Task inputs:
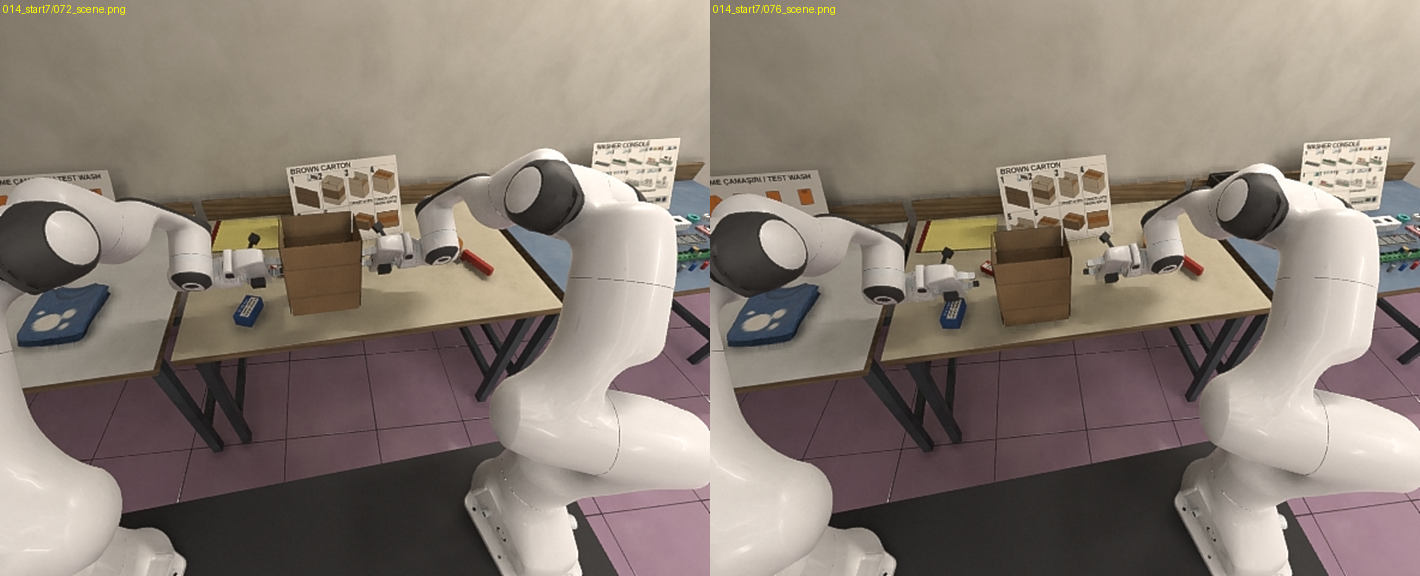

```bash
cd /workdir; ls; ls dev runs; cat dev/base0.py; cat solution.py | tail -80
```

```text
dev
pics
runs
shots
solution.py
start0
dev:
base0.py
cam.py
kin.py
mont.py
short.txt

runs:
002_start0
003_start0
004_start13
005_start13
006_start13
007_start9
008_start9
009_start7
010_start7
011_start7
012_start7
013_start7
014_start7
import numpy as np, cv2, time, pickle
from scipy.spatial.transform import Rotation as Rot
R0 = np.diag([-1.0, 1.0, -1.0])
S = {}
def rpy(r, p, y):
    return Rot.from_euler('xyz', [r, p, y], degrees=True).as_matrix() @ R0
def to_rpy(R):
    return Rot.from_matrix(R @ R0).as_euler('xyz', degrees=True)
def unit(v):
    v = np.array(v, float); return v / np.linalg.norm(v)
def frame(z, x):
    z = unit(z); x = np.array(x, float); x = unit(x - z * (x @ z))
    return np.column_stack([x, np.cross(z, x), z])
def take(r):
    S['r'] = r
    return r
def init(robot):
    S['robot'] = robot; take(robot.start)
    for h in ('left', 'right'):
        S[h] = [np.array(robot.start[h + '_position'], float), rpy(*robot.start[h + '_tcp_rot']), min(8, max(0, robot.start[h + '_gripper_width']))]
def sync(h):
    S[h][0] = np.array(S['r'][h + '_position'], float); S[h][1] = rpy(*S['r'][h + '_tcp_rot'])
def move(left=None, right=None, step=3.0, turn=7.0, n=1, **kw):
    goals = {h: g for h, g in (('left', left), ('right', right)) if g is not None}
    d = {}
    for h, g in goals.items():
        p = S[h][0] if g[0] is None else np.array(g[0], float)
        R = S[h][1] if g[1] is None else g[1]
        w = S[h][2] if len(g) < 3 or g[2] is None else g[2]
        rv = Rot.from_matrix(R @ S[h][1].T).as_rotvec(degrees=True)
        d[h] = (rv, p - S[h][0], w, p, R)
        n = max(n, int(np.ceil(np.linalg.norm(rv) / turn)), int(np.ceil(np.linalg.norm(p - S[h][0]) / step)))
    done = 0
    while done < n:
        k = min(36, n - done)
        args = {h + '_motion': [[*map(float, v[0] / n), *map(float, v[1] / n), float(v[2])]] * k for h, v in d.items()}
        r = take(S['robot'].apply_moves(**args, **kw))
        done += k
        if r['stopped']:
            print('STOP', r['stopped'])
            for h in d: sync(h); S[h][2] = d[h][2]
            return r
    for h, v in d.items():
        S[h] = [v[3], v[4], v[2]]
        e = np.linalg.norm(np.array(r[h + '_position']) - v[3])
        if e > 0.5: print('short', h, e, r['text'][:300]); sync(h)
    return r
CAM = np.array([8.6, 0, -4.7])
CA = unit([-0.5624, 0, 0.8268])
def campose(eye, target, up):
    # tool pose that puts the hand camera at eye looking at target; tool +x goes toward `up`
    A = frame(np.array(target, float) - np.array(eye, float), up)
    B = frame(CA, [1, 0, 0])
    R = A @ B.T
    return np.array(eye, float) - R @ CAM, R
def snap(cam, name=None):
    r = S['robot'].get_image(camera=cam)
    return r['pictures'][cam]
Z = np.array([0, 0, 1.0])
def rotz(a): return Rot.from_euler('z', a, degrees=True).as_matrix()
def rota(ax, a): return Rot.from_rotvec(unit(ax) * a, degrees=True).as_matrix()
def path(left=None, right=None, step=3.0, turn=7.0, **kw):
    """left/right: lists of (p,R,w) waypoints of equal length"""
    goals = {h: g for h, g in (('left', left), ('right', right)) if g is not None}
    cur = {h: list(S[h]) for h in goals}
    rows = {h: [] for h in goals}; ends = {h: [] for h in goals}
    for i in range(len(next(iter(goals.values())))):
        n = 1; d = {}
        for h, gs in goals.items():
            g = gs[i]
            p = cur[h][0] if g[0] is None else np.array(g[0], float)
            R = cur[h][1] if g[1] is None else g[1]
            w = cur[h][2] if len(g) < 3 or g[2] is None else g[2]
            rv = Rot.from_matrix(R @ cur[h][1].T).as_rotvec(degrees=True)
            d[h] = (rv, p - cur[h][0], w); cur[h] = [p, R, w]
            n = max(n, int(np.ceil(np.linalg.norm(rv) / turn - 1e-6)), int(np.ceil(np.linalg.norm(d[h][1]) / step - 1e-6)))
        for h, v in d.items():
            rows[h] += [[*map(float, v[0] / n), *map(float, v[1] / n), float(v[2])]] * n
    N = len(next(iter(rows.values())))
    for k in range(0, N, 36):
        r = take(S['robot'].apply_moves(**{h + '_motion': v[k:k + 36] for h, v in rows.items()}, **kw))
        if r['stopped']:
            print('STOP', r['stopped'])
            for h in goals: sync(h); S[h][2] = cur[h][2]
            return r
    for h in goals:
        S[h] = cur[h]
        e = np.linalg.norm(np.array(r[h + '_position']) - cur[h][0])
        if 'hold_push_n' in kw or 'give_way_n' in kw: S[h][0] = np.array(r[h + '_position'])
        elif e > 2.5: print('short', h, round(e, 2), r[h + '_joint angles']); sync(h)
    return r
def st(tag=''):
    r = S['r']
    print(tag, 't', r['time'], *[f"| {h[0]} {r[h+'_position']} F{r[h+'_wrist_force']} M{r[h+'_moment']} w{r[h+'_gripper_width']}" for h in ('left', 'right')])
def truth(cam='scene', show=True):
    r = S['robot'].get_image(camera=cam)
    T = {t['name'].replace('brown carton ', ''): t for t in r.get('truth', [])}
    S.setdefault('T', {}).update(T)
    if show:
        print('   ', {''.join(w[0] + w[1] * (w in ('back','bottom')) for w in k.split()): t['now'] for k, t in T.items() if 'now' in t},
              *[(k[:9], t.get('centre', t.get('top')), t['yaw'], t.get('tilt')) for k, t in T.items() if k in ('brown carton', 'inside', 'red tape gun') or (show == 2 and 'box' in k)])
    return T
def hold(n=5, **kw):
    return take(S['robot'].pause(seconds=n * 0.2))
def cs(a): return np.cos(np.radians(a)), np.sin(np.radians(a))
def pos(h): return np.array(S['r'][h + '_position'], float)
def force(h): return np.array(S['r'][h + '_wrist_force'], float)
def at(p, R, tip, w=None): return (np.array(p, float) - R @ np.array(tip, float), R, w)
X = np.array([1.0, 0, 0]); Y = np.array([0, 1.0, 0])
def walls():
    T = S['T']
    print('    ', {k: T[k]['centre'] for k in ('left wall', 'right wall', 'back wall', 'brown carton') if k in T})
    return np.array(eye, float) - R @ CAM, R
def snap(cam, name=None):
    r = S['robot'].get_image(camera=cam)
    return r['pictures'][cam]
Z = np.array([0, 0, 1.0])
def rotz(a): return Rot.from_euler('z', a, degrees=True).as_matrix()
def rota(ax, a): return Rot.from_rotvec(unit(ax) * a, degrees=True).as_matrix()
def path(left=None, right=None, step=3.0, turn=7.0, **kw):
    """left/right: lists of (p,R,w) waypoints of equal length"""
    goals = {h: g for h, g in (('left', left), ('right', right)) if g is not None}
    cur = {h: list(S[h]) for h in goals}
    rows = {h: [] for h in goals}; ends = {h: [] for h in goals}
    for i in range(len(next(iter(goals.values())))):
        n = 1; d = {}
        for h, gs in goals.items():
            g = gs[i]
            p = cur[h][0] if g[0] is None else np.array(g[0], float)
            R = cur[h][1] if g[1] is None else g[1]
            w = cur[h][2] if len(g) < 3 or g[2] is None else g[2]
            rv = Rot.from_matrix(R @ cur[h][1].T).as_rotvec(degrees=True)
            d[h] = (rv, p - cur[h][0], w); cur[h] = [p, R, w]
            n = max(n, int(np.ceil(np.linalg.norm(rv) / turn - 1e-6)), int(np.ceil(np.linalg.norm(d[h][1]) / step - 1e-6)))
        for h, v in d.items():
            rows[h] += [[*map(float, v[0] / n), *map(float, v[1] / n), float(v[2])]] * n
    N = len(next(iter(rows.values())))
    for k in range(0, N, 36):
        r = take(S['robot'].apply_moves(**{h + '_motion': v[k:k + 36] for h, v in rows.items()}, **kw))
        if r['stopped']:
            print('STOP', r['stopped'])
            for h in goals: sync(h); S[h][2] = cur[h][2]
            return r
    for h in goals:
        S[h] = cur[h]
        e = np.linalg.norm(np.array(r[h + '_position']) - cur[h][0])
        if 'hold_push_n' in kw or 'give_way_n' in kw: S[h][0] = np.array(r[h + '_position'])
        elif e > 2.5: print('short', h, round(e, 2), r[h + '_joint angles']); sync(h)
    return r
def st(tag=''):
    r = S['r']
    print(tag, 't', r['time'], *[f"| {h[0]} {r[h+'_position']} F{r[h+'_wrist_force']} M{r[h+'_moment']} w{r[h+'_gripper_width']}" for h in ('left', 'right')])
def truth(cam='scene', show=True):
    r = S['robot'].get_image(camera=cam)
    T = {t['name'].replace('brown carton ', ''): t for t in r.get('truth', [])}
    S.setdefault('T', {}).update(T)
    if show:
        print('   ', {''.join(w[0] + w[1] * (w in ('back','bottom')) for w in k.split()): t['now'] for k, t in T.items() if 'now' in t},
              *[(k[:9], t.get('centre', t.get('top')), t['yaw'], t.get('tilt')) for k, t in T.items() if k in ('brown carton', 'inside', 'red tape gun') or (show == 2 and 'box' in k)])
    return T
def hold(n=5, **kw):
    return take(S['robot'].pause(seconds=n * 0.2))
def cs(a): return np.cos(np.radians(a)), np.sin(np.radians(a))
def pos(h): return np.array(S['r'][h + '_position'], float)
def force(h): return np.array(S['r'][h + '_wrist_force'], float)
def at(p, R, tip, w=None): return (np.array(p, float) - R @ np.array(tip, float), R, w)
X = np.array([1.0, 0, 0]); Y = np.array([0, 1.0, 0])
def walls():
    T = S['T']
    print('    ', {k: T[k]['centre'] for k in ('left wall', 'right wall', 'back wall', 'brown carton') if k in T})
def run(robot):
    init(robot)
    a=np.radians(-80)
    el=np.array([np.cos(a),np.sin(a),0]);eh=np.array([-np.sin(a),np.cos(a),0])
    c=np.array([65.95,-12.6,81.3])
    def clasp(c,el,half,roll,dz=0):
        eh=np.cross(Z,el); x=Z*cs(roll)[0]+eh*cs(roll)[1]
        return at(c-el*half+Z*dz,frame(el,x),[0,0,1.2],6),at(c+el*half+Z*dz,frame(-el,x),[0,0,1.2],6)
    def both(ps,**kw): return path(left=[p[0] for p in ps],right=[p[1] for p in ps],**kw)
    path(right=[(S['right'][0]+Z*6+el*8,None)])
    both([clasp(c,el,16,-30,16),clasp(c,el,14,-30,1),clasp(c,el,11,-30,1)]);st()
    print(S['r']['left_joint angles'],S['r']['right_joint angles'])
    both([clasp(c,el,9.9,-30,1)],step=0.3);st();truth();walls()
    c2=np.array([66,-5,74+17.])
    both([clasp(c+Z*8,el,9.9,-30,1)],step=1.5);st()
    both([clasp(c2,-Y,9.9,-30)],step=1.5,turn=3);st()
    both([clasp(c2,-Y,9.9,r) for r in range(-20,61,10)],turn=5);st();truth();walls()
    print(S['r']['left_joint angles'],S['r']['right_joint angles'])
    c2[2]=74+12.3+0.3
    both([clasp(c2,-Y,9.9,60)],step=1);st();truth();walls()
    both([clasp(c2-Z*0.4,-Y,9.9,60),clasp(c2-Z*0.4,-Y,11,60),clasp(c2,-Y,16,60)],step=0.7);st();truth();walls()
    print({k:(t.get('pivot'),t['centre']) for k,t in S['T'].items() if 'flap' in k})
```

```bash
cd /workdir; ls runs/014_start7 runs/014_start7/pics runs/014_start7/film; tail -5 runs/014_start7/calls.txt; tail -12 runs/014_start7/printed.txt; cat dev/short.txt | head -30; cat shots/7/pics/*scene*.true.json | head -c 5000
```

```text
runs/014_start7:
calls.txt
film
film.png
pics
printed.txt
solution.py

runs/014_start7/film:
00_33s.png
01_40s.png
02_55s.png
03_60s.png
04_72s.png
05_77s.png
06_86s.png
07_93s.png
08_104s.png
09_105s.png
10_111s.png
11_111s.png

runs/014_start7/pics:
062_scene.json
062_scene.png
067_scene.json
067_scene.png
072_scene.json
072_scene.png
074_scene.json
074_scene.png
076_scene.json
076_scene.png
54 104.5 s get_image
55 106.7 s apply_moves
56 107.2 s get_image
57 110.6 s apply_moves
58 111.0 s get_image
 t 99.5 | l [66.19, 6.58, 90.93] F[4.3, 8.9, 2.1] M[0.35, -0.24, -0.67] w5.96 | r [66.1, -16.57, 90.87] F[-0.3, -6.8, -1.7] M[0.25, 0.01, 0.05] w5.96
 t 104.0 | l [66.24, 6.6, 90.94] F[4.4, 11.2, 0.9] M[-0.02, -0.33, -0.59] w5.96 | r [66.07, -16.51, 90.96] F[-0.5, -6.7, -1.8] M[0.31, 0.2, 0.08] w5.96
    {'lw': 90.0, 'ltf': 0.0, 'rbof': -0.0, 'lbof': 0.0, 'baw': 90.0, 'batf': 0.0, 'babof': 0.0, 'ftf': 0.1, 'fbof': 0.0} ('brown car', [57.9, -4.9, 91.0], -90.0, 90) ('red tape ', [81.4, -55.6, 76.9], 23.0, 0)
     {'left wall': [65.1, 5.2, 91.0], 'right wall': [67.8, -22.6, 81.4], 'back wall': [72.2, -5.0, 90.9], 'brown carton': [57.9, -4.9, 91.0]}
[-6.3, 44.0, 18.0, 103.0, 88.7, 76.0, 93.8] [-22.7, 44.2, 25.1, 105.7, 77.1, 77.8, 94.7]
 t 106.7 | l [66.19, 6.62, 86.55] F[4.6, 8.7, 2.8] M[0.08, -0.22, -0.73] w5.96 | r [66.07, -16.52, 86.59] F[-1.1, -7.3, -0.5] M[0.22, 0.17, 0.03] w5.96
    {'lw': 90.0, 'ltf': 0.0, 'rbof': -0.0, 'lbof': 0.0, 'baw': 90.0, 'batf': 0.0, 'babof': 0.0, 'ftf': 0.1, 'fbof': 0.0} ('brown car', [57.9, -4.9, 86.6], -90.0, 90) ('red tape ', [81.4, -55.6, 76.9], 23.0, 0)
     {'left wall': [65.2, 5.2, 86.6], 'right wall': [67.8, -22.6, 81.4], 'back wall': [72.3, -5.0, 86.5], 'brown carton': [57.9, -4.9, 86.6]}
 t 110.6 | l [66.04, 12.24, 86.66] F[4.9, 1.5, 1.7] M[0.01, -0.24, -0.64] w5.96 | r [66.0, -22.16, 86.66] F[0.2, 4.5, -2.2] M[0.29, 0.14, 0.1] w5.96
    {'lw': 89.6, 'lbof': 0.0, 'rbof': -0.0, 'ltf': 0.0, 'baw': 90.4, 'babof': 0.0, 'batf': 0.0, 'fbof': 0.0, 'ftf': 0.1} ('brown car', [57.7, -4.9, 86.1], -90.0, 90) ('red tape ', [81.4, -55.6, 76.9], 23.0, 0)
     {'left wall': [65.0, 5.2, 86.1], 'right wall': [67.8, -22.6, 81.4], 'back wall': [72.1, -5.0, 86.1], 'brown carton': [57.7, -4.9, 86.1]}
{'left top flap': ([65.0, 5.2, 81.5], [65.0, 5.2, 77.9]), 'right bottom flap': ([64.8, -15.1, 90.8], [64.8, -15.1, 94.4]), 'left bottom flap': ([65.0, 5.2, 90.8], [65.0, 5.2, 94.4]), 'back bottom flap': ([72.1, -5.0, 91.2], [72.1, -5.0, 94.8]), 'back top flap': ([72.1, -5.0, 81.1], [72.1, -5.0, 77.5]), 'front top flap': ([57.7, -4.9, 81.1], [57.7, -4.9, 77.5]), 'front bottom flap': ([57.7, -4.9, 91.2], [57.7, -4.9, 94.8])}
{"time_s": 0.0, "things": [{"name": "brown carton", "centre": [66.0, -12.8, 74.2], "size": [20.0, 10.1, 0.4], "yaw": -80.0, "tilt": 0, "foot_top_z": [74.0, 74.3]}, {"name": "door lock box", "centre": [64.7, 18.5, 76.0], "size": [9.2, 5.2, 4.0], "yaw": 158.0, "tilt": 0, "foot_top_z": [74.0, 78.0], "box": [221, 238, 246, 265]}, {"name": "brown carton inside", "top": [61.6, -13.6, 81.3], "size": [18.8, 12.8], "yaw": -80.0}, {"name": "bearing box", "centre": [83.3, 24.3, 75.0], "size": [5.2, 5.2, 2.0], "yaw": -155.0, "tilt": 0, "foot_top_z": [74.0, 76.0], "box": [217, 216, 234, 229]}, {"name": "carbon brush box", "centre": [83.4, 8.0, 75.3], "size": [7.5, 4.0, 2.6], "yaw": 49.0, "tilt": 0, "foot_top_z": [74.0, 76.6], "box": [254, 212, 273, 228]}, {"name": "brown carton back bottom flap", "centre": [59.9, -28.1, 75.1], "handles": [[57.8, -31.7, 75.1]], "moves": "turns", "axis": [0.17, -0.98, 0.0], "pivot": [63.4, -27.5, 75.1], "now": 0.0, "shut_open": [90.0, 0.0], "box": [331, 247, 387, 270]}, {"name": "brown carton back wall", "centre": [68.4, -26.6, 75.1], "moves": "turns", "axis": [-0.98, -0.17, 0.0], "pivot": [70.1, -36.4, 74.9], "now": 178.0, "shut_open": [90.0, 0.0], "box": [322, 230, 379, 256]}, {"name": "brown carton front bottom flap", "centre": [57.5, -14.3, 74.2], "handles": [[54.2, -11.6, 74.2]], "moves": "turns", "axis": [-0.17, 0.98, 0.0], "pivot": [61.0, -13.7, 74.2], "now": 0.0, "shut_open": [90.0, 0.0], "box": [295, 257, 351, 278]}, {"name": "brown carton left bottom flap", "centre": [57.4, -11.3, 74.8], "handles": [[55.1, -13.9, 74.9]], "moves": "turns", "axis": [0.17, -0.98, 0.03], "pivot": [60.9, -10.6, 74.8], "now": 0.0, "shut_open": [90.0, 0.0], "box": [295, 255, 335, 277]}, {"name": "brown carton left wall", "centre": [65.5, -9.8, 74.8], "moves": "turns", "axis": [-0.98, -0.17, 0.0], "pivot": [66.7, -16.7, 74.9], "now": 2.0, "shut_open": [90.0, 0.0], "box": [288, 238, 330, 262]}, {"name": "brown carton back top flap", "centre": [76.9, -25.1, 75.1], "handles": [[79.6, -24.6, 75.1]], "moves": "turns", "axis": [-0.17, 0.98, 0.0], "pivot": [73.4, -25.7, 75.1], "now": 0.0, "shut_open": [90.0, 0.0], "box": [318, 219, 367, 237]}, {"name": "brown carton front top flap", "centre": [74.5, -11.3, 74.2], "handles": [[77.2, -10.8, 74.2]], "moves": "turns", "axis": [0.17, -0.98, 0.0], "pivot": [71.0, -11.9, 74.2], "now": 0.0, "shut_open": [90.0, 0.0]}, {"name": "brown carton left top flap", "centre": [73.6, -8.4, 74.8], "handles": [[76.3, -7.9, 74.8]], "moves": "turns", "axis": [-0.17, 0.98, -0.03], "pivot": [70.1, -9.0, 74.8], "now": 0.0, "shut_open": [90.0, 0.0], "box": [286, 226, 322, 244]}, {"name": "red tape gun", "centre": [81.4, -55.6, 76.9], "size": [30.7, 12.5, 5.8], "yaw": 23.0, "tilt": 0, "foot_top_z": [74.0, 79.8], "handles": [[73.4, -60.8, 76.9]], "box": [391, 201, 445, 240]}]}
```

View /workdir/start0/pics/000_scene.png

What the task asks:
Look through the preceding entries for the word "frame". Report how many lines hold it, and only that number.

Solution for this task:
4